- Origin: Waterford, Ireland
- Genres: Rock, progressive rock, psychedelic rock, folk rock
- Label: Big Skin Records,
- Website: oemperor.com

= O Emperor =

Irish rock band

O Emperor are a rock band from Waterford, Ireland.

Professional ratings
Review scores
| Source | Rating |
| Entertainment.ie | Star Half star |
| Irish Times | Star |

== History ==

===Background===

O Emperor are a five-piece rock band from Waterford, Ireland. All members met in secondary school in Waterford and for these years went under a number of guises, performing covers in pubs and clubs throughout Waterford city. The five went to college in Cork and during this period, evolved into an original outfit now called O Emperor in 2009.

===Debut album: Hither Thither===

Hither Thither was record after the individual members left college in 2009. The group located to a country house in Kinsale, County Cork and over the course of 9 months, self recorded and produced their debut album.
The record was released through Universal Records Ireland in October 2010 and went on to the nominated for a Choice Music Prize (Irish Album of the Year 2010)

===Present===

The group spent most of 2012 recording material for their second album Vitreous, which was released on June 14, 2013. Two tracks from this session Electric Tongues/Erman Gou were issued as a standalone double A-side single in November 2012.

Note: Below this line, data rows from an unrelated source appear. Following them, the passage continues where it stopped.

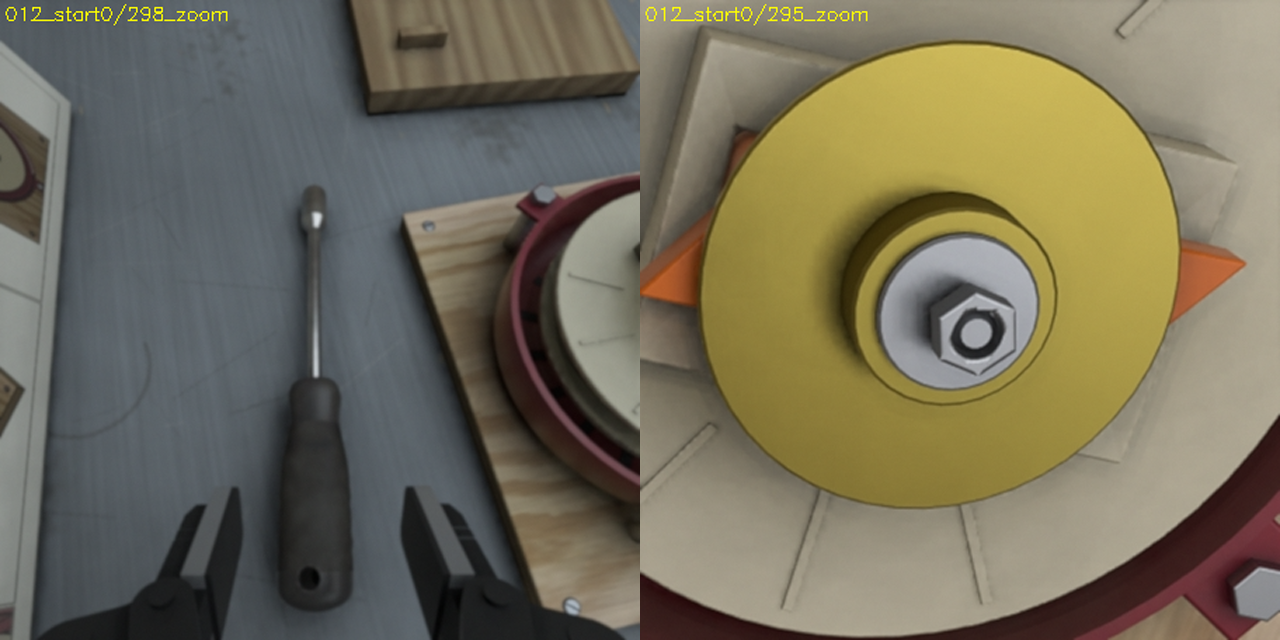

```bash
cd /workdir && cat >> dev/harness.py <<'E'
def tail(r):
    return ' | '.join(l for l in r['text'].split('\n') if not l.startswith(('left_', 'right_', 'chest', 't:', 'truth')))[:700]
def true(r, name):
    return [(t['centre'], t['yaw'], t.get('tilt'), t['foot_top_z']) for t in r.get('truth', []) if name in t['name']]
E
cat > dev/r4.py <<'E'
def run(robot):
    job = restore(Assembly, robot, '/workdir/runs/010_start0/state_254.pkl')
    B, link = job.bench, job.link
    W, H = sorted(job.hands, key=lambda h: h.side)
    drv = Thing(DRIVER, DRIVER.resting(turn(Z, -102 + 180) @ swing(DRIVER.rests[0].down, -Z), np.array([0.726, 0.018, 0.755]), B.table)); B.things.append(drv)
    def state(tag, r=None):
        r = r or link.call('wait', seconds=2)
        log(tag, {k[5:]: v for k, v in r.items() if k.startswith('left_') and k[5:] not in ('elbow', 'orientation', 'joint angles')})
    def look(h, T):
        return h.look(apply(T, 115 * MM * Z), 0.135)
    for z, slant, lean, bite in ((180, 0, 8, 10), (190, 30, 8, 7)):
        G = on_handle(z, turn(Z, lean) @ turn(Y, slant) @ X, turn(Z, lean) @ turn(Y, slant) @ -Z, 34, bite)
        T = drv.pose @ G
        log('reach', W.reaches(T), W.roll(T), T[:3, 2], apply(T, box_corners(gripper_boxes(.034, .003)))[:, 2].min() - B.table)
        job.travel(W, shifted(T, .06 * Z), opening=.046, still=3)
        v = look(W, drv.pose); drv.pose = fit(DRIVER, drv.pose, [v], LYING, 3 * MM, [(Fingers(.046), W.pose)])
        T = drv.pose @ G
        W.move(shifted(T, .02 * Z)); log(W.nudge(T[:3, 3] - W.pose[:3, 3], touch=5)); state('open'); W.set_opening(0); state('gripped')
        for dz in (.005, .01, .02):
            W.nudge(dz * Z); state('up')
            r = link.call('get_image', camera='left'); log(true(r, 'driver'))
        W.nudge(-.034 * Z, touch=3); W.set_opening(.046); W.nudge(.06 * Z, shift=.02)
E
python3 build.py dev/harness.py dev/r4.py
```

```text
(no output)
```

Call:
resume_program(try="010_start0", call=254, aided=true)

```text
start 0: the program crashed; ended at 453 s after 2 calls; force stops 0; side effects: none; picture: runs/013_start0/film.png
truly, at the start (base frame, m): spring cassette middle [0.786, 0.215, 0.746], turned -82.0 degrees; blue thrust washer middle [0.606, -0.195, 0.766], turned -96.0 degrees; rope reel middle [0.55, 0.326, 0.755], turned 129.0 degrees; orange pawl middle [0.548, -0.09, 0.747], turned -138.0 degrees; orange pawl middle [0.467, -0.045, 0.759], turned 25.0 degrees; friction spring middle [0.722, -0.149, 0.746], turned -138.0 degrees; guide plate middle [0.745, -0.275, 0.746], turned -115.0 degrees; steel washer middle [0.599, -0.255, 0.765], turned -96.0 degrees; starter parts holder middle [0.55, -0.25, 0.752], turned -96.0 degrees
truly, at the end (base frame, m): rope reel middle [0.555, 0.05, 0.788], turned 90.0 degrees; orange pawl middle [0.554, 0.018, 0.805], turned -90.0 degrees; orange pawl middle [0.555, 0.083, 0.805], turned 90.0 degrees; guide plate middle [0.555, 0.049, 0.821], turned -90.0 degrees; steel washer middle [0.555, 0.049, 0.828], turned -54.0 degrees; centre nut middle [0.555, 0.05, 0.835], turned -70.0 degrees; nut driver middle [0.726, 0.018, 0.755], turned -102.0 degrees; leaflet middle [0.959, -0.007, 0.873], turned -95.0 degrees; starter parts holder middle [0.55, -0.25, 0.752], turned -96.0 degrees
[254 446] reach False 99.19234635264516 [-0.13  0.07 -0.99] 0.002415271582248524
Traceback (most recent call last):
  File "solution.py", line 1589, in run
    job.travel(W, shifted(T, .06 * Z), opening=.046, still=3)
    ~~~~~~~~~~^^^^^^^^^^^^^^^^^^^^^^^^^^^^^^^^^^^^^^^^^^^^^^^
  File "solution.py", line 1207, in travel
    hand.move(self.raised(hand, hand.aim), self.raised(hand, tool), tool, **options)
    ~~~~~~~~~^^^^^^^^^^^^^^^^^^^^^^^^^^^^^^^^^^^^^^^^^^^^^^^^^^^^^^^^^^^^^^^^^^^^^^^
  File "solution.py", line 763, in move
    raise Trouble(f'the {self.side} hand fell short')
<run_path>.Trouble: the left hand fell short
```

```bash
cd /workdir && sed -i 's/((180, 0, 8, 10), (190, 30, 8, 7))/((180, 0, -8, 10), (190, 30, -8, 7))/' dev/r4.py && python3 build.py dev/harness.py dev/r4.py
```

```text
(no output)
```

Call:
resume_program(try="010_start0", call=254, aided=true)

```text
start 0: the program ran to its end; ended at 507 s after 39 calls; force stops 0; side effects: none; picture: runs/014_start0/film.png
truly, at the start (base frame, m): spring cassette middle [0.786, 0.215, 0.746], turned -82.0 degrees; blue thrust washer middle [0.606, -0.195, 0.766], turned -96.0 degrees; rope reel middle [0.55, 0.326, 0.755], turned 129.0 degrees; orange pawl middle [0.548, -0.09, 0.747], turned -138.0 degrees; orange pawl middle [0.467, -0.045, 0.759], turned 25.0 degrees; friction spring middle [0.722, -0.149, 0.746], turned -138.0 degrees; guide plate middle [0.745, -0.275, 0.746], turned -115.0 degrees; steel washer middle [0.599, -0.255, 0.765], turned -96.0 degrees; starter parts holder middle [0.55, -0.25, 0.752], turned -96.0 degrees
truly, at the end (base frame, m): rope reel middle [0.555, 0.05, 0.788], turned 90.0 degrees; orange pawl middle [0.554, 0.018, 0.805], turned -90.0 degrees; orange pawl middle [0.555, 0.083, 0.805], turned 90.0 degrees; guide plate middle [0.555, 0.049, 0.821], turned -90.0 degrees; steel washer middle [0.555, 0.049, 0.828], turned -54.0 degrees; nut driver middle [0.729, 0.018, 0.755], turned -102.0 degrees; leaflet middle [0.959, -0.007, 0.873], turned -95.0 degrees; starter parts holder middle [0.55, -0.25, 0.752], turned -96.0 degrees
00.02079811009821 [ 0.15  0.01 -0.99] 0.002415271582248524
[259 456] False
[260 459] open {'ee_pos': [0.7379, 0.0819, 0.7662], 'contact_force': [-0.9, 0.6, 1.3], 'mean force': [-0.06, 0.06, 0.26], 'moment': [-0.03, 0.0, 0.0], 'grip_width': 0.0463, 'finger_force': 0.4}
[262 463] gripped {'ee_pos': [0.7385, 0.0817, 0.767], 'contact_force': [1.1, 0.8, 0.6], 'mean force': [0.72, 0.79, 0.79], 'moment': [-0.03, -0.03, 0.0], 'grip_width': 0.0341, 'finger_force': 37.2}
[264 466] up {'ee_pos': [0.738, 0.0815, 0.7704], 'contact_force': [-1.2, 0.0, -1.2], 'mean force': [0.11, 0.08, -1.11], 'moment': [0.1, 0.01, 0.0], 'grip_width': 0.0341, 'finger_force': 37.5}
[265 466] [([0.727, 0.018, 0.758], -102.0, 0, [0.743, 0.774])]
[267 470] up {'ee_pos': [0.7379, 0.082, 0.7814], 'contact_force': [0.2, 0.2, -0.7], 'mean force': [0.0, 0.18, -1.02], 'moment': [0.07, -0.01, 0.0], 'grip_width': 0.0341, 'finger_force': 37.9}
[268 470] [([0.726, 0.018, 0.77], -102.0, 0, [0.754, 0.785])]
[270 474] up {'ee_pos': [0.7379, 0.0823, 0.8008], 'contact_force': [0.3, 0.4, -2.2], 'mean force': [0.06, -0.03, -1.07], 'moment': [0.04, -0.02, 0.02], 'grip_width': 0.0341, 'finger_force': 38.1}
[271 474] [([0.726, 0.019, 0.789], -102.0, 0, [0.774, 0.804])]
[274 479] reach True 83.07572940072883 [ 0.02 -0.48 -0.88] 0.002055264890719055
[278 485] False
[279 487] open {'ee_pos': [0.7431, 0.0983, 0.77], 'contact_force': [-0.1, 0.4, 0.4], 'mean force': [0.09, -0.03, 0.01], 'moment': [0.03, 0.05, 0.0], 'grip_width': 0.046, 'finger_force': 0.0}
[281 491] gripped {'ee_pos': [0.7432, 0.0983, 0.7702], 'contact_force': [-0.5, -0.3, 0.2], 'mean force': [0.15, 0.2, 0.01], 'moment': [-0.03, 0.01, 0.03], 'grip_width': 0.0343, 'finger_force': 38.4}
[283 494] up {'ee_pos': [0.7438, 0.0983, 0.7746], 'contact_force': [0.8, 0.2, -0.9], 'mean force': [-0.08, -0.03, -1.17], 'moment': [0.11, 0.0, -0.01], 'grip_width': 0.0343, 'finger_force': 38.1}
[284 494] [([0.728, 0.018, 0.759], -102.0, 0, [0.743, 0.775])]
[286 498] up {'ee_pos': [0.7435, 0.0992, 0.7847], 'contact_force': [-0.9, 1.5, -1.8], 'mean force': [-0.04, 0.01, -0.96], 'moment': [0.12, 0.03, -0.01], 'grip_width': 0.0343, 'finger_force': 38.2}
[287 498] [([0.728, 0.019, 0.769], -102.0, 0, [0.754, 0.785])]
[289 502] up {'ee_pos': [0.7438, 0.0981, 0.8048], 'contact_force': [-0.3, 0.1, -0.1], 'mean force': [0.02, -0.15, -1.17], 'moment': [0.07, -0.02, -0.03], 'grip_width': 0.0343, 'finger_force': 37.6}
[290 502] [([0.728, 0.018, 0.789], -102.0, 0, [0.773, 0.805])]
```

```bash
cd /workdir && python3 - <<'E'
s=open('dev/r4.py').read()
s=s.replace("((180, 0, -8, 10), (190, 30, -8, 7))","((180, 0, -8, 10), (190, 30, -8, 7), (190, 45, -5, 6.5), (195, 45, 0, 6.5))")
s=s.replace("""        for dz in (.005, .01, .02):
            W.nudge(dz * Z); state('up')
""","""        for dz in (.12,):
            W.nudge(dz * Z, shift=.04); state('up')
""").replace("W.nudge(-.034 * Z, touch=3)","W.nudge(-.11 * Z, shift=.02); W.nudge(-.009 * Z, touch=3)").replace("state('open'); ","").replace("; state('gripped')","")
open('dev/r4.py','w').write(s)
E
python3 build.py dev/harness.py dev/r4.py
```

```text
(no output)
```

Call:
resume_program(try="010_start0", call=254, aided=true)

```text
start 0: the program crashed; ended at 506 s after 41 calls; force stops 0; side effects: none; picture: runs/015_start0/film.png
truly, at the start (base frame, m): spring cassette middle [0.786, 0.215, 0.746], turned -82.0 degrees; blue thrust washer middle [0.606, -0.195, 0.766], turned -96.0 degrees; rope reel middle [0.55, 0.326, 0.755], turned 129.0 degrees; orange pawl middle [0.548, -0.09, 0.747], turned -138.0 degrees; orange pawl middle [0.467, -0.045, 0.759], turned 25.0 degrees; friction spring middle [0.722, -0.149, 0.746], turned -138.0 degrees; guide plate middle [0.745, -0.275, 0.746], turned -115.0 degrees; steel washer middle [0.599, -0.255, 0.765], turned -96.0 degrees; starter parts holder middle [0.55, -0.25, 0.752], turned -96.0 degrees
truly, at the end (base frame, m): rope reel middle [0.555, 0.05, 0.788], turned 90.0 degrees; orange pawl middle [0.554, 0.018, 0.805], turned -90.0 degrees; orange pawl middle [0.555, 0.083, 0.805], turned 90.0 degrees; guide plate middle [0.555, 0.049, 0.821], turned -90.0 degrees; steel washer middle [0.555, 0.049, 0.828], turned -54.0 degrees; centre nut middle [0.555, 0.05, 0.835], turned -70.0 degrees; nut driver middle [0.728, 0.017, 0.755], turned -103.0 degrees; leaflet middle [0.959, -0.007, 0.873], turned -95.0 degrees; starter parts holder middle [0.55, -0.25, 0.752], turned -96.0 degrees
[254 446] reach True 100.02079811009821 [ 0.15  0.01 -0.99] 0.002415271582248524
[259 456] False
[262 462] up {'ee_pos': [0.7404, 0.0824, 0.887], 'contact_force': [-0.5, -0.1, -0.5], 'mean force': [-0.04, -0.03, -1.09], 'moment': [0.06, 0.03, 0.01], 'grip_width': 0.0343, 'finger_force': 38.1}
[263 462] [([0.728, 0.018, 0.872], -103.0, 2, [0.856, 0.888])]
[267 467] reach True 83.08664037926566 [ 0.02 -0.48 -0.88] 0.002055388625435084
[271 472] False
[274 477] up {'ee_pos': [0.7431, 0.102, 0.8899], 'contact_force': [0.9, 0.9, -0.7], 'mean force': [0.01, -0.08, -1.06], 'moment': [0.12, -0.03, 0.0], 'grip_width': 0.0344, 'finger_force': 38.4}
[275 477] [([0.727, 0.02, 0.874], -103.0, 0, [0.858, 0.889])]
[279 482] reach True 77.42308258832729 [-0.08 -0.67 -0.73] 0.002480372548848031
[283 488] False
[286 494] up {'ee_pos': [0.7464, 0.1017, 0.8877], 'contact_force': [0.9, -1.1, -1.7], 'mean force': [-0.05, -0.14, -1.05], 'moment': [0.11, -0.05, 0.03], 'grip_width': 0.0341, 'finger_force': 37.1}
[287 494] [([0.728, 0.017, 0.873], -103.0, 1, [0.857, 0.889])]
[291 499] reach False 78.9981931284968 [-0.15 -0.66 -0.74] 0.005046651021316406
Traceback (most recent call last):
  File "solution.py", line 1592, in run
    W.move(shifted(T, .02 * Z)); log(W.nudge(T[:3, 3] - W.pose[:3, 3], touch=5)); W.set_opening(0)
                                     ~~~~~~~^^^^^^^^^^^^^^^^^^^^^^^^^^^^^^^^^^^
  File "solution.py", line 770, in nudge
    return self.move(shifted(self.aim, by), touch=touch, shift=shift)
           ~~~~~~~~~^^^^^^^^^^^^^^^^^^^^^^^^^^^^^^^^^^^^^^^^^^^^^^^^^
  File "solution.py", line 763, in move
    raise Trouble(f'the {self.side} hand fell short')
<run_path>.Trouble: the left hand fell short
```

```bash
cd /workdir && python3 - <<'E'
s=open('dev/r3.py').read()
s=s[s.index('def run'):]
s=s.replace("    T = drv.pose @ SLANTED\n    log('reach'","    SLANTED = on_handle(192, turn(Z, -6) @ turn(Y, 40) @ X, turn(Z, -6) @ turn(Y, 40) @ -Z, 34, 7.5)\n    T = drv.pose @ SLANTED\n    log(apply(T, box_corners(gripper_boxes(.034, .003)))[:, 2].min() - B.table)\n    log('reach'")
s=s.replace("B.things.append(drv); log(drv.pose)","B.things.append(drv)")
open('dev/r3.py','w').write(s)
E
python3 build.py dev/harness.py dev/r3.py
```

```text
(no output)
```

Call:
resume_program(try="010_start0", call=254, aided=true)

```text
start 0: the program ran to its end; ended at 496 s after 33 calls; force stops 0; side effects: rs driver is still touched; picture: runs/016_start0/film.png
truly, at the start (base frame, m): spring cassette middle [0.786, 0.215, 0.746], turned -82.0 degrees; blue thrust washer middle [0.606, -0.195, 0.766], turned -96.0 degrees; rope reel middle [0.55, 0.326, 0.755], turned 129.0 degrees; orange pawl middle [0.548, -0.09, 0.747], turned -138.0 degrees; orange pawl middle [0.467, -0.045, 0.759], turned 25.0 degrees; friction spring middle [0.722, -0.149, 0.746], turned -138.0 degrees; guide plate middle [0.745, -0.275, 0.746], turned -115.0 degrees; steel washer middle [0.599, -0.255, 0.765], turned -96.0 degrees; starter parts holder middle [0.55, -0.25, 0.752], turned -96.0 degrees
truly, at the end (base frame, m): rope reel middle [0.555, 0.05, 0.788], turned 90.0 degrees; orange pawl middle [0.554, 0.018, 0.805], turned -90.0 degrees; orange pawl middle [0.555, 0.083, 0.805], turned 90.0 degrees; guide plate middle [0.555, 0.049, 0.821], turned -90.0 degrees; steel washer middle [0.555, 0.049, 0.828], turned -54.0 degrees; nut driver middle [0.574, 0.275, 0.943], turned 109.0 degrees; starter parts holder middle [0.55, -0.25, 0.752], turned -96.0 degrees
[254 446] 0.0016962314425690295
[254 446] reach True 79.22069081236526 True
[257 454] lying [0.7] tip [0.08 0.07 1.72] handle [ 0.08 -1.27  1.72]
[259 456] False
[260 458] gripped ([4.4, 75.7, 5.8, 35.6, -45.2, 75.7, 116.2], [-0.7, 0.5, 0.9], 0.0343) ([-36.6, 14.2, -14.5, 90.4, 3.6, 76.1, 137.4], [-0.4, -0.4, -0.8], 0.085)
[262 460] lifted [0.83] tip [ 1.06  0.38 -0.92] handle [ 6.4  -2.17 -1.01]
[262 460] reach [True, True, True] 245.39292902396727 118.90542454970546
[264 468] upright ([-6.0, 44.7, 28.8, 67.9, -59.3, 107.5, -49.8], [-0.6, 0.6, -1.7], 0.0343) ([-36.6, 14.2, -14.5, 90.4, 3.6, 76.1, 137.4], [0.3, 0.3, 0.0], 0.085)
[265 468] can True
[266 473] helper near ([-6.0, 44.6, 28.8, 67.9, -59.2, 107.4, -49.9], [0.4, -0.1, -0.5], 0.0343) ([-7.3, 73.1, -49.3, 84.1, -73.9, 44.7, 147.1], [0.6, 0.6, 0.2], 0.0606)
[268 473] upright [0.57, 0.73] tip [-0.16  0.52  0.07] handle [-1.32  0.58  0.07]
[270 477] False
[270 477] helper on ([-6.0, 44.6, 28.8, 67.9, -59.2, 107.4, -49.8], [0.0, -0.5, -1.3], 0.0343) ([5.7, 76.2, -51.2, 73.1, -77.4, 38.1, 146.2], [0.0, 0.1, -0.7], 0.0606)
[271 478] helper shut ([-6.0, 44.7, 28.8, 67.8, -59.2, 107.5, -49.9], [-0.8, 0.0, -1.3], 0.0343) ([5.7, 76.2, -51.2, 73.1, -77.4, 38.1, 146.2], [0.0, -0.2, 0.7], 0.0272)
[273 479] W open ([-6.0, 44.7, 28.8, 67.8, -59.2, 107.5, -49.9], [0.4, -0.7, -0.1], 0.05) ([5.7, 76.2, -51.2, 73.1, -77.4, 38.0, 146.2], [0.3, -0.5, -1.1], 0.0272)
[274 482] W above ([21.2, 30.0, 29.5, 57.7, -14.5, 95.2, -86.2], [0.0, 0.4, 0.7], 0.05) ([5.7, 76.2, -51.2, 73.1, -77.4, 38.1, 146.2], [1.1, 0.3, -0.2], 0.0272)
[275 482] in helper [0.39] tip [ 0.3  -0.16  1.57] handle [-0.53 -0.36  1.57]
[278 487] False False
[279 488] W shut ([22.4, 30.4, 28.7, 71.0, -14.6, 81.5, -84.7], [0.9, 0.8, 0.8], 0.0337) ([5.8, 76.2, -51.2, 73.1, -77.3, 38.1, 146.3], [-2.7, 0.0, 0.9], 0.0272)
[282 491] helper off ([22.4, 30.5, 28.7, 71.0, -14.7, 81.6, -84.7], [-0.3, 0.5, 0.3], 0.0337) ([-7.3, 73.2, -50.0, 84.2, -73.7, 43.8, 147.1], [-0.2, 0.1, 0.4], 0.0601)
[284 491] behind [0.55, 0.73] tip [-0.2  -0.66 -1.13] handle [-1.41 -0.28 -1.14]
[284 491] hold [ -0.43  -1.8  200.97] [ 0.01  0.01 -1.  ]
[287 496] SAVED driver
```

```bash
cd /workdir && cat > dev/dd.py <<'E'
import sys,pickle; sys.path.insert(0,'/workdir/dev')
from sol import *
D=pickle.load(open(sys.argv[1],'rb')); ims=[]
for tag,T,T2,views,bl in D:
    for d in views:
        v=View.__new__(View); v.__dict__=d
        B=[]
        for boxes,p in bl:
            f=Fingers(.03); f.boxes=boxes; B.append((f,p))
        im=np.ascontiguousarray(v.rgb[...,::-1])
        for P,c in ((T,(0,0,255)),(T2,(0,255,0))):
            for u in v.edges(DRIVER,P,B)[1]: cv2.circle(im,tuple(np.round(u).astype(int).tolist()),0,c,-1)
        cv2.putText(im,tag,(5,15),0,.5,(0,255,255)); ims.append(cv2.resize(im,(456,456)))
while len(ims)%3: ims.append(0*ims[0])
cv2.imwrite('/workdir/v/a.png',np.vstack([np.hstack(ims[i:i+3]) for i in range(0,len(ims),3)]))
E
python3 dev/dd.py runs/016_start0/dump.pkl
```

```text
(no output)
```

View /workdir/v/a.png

Vitreous was self-recorded and produced in the band's studio (Big Skin HQ) in Cork city. It has been received positively by fans and described as "the band's most potent and distinct work to date."

In March 2015, the EP Lizard was released.

== Discography ==

=== Studio albums===

| Year | Album details | Peak chart positions | Certifications |
IRL
| 2010 | Hither Thither Released: October 1, 2010; Label: Universal Music Ireland; Formats: CD, digital download; | 6 |  |
| 2012 | Hither Thither (Expanded Version) Released: April 16, 2012; Label: K&F Records; Formats: CD, digital download; | — |  |
| 2013 | Vitreous Released: June 14, 2013; Label: BigSkin; Formats: CD, digital download, LP; | 38 |  |
| 2018 | Jason Released: November 2, 2018; Label: BigSkin; Formats: CD, digital download; | — |  |
"—" denotes a title that did not chart.

===Extended plays===

| Year | Album details | Peak chart positions |
IRL
| 2010 | Persephone Released: January 13, 2010; Label: Self Released; Formats: CD; | — |
| Reverie Released: April 16, 2010; Label: Universal Ireland; Formats: CD, digital download; | 32 |
| 2015 | Lizard Released: March 2, 2015; Label: BigSkin; Formats: CD (Only on stage), digital download; | — |
"—" denotes a title that did not chart.